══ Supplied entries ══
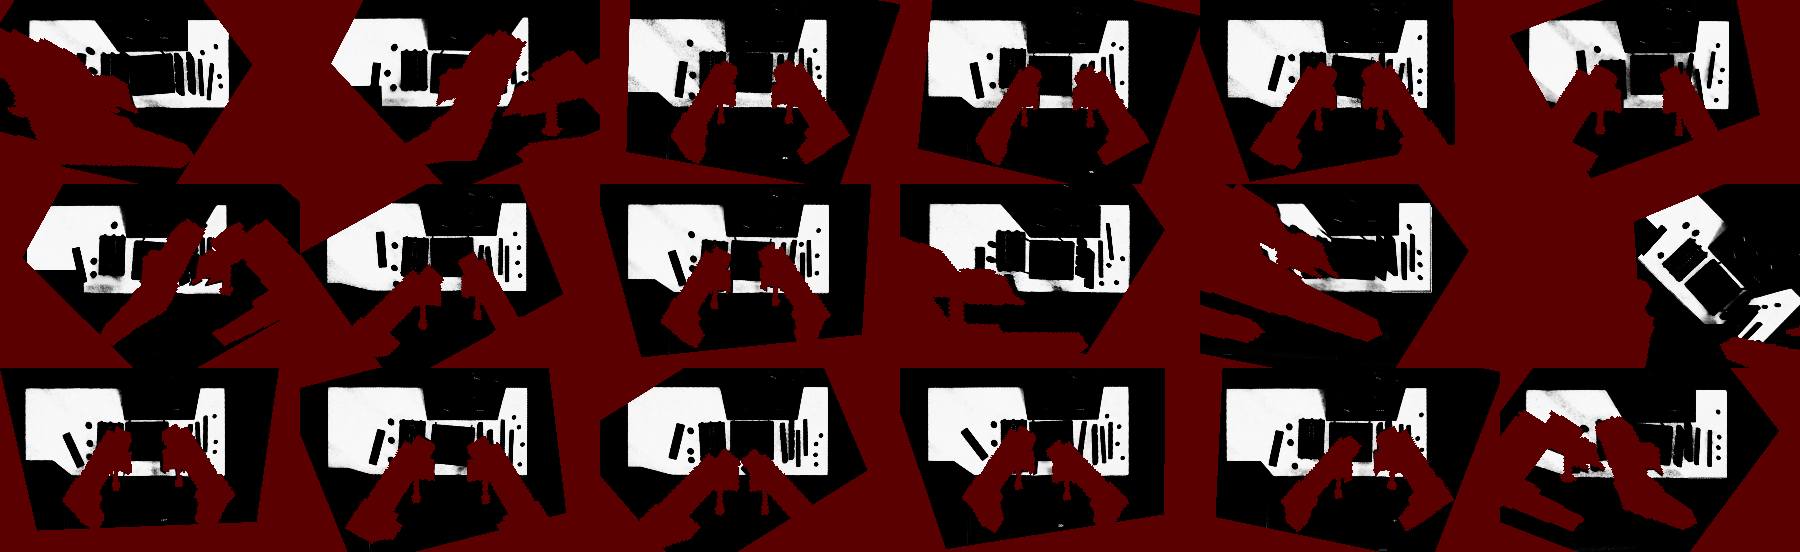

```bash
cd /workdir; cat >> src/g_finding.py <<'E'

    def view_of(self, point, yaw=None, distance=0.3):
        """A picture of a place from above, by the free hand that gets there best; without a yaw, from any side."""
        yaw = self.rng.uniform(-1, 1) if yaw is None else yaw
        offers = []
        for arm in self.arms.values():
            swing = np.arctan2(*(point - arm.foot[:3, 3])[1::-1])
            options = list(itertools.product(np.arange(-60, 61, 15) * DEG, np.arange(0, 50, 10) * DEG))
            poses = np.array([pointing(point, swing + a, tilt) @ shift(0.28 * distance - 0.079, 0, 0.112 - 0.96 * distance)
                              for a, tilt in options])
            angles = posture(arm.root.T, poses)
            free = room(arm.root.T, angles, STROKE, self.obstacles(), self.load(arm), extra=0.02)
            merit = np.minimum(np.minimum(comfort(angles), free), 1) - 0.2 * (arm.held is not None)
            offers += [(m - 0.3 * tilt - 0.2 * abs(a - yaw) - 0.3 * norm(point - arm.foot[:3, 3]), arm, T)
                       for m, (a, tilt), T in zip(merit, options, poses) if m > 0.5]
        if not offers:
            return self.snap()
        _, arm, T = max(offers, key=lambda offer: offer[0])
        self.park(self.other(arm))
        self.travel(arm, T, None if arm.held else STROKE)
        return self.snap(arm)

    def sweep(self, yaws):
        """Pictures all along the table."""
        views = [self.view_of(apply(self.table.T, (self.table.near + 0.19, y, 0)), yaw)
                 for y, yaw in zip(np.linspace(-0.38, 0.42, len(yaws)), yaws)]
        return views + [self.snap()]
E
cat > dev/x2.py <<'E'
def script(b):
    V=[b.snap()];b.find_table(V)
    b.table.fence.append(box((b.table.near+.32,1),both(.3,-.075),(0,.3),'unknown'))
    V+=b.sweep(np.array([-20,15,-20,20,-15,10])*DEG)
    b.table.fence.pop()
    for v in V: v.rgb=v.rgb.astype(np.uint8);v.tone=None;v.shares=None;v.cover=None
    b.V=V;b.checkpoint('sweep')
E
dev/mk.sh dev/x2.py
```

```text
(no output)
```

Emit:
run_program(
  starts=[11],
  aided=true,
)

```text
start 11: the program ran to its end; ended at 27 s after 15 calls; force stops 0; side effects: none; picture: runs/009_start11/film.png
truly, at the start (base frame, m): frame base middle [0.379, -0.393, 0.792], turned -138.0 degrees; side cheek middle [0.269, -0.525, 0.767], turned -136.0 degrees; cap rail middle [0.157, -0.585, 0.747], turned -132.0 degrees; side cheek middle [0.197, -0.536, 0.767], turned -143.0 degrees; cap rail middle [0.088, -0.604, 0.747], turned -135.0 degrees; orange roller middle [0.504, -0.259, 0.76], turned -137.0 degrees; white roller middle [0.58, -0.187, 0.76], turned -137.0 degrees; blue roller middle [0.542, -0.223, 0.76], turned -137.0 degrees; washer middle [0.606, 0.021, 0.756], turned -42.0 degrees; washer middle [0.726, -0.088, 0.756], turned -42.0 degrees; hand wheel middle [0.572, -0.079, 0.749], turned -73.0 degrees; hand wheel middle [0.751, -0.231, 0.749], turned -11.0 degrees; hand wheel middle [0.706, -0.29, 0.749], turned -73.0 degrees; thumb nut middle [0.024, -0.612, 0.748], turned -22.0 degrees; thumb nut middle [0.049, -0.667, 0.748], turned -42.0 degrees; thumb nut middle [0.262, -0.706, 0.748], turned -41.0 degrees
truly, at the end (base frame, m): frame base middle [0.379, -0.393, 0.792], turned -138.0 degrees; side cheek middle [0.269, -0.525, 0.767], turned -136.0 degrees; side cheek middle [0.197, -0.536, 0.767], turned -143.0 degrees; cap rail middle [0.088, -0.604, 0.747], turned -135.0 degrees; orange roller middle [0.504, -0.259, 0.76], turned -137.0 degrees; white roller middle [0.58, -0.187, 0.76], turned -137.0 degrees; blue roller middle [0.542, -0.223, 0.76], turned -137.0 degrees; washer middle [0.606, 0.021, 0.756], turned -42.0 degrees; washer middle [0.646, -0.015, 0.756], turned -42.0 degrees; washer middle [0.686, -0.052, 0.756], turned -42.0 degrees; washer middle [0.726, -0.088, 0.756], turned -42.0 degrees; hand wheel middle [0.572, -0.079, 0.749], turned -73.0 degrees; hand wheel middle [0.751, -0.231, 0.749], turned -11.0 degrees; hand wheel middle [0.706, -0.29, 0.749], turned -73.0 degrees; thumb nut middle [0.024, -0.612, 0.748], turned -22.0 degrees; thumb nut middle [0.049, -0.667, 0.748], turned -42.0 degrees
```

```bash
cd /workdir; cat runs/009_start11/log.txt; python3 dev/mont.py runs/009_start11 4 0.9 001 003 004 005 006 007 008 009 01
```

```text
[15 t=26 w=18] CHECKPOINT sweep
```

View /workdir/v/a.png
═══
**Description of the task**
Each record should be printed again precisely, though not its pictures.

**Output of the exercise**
```bash
cd /workdir; cat >> src/g_finding.py <<'E'

    def view_of(self, point, yaw=None, distance=0.3):
        """A picture of a place from above, by the free hand that gets there best; without a yaw, from any side."""
        yaw = self.rng.uniform(-1, 1) if yaw is None else yaw
        offers = []
        for arm in self.arms.values():
            swing = np.arctan2(*(point - arm.foot[:3, 3])[1::-1])
            options = list(itertools.product(np.arange(-60, 61, 15) * DEG, np.arange(0, 50, 10) * DEG))
            poses = np.array([pointing(point, swing + a, tilt) @ shift(0.28 * distance - 0.079, 0, 0.112 - 0.96 * distance)
                              for a, tilt in options])
            angles = posture(arm.root.T, poses)
            free = room(arm.root.T, angles, STROKE, self.obstacles(), self.load(arm), extra=0.02)
            merit = np.minimum(np.minimum(comfort(angles), free), 1) - 0.2 * (arm.held is not None)
            offers += [(m - 0.3 * tilt - 0.2 * abs(a - yaw) - 0.3 * norm(point - arm.foot[:3, 3]), arm, T)
                       for m, (a, tilt), T in zip(merit, options, poses) if m > 0.5]
        if not offers:
            return self.snap()
        _, arm, T = max(offers, key=lambda offer: offer[0])
        self.park(self.other(arm))
        self.travel(arm, T, None if arm.held else STROKE)
        return self.snap(arm)

    def sweep(self, yaws):
        """Pictures all along the table."""
        views = [self.view_of(apply(self.table.T, (self.table.near + 0.19, y, 0)), yaw)
                 for y, yaw in zip(np.linspace(-0.38, 0.42, len(yaws)), yaws)]
        return views + [self.snap()]
E
cat > dev/x2.py <<'E'
def script(b):
    V=[b.snap()];b.find_table(V)
    b.table.fence.append(box((b.table.near+.32,1),both(.3,-.075),(0,.3),'unknown'))
    V+=b.sweep(np.array([-20,15,-20,20,-15,10])*DEG)
    b.table.fence.pop()
    for v in V: v.rgb=v.rgb.astype(np.uint8);v.tone=None;v.shares=None;v.cover=None
    b.V=V;b.checkpoint('sweep')
E
dev/mk.sh dev/x2.py
```

```text
(no output)
```

Emit:
run_program(
  starts=[11],
  aided=true,
)

```text
start 11: the program ran to its end; ended at 27 s after 15 calls; force stops 0; side effects: none; picture: runs/009_start11/film.png
truly, at the start (base frame, m): frame base middle [0.379, -0.393, 0.792], turned -138.0 degrees; side cheek middle [0.269, -0.525, 0.767], turned -136.0 degrees; cap rail middle [0.157, -0.585, 0.747], turned -132.0 degrees; side cheek middle [0.197, -0.536, 0.767], turned -143.0 degrees; cap rail middle [0.088, -0.604, 0.747], turned -135.0 degrees; orange roller middle [0.504, -0.259, 0.76], turned -137.0 degrees; white roller middle [0.58, -0.187, 0.76], turned -137.0 degrees; blue roller middle [0.542, -0.223, 0.76], turned -137.0 degrees; washer middle [0.606, 0.021, 0.756], turned -42.0 degrees; washer middle [0.726, -0.088, 0.756], turned -42.0 degrees; hand wheel middle [0.572, -0.079, 0.749], turned -73.0 degrees; hand wheel middle [0.751, -0.231, 0.749], turned -11.0 degrees; hand wheel middle [0.706, -0.29, 0.749], turned -73.0 degrees; thumb nut middle [0.024, -0.612, 0.748], turned -22.0 degrees; thumb nut middle [0.049, -0.667, 0.748], turned -42.0 degrees; thumb nut middle [0.262, -0.706, 0.748], turned -41.0 degrees
truly, at the end (base frame, m): frame base middle [0.379, -0.393, 0.792], turned -138.0 degrees; side cheek middle [0.269, -0.525, 0.767], turned -136.0 degrees; side cheek middle [0.197, -0.536, 0.767], turned -143.0 degrees; cap rail middle [0.088, -0.604, 0.747], turned -135.0 degrees; orange roller middle [0.504, -0.259, 0.76], turned -137.0 degrees; white roller middle [0.58, -0.187, 0.76], turned -137.0 degrees; blue roller middle [0.542, -0.223, 0.76], turned -137.0 degrees; washer middle [0.606, 0.021, 0.756], turned -42.0 degrees; washer middle [0.646, -0.015, 0.756], turned -42.0 degrees; washer middle [0.686, -0.052, 0.756], turned -42.0 degrees; washer middle [0.726, -0.088, 0.756], turned -42.0 degrees; hand wheel middle [0.572, -0.079, 0.749], turned -73.0 degrees; hand wheel middle [0.751, -0.231, 0.749], turned -11.0 degrees; hand wheel middle [0.706, -0.29, 0.749], turned -73.0 degrees; thumb nut middle [0.024, -0.612, 0.748], turned -22.0 degrees; thumb nut middle [0.049, -0.667, 0.748], turned -42.0 degrees
```

```bash
cd /workdir; cat runs/009_start11/log.txt; python3 dev/mont.py runs/009_start11 4 0.9 001 003 004 005 006 007 008 009 01
```

```text
[15 t=26 w=18] CHECKPOINT sweep
```

View /workdir/v/a.png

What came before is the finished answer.